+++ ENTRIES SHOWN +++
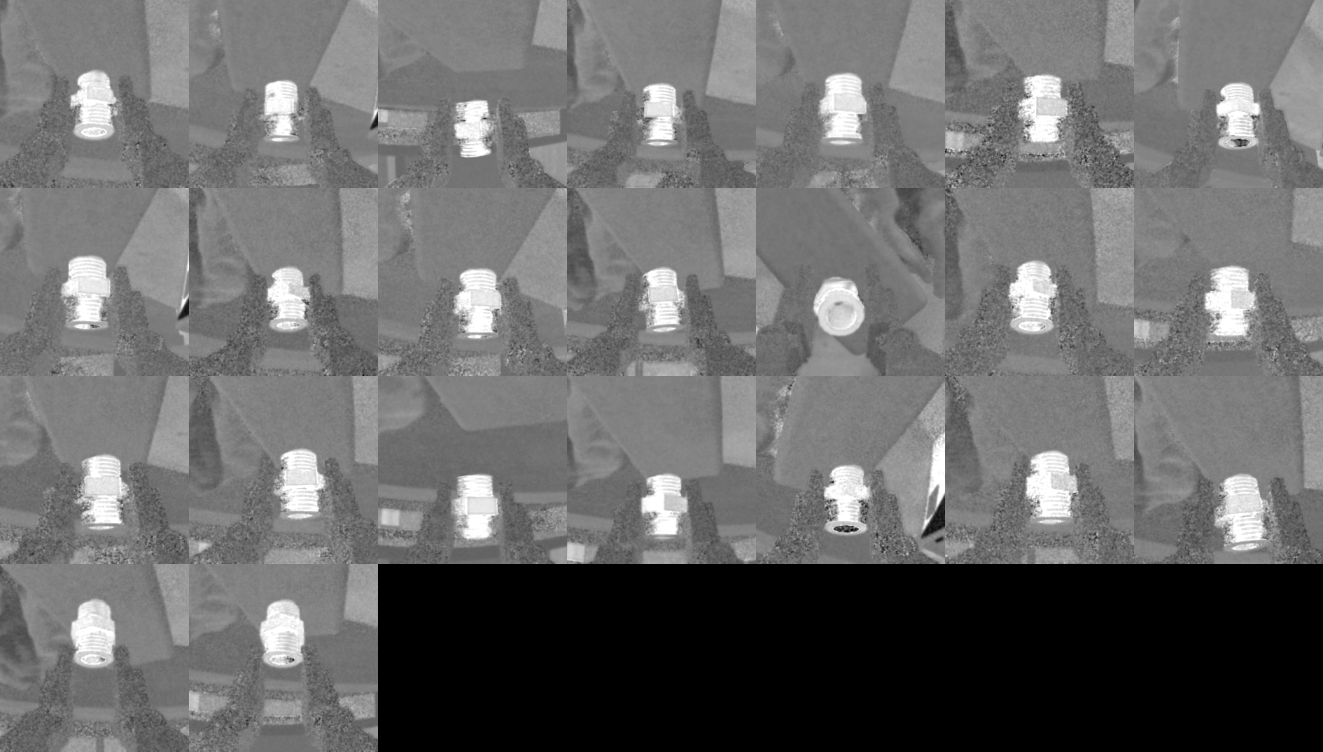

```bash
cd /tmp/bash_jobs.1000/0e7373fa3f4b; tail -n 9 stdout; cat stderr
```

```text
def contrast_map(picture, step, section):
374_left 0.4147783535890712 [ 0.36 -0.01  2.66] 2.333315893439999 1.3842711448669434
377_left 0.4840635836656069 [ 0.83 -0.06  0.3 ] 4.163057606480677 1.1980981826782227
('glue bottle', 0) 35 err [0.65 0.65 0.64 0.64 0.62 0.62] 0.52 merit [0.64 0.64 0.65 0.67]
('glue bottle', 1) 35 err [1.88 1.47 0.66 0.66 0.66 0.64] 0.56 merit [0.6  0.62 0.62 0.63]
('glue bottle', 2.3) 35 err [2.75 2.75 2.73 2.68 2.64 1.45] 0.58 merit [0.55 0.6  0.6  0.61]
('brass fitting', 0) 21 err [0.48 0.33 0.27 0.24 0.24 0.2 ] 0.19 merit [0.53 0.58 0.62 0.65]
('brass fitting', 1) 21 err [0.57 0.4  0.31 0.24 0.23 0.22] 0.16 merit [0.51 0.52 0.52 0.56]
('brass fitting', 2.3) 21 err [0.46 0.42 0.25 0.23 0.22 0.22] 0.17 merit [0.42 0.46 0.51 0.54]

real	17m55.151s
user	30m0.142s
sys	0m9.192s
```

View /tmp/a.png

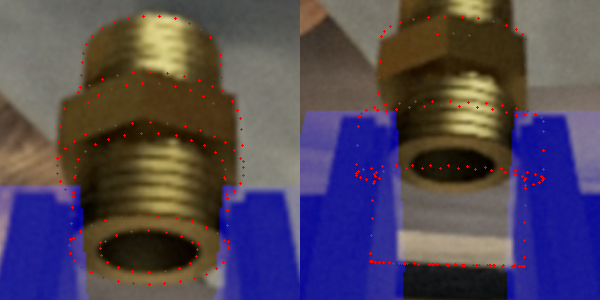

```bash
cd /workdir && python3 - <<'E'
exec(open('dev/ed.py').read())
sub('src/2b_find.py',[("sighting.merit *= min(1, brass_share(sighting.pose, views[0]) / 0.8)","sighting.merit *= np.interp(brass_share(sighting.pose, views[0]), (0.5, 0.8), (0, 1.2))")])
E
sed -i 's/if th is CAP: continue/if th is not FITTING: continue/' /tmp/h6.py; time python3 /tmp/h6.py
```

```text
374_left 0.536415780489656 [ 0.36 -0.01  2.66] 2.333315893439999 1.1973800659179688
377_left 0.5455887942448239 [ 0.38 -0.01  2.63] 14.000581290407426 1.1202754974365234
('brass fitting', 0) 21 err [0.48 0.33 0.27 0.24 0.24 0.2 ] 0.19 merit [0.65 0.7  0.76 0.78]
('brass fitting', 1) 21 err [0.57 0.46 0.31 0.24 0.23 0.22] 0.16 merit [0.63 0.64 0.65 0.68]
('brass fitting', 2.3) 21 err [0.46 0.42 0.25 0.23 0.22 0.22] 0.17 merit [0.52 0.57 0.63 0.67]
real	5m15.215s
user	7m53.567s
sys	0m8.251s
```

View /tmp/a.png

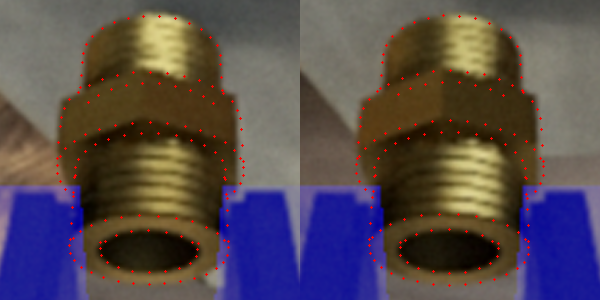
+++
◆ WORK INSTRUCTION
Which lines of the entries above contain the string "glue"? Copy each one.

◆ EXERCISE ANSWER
('glue bottle', 0) 35 err [0.65 0.65 0.64 0.64 0.62 0.62] 0.52 merit [0.64 0.64 0.65 0.67]
('glue bottle', 1) 35 err [1.88 1.47 0.66 0.66 0.66 0.64] 0.56 merit [0.6  0.62 0.62 0.63]
('glue bottle', 2.3) 35 err [2.75 2.75 2.73 2.68 2.64 1.45] 0.58 merit [0.55 0.6  0.6  0.61]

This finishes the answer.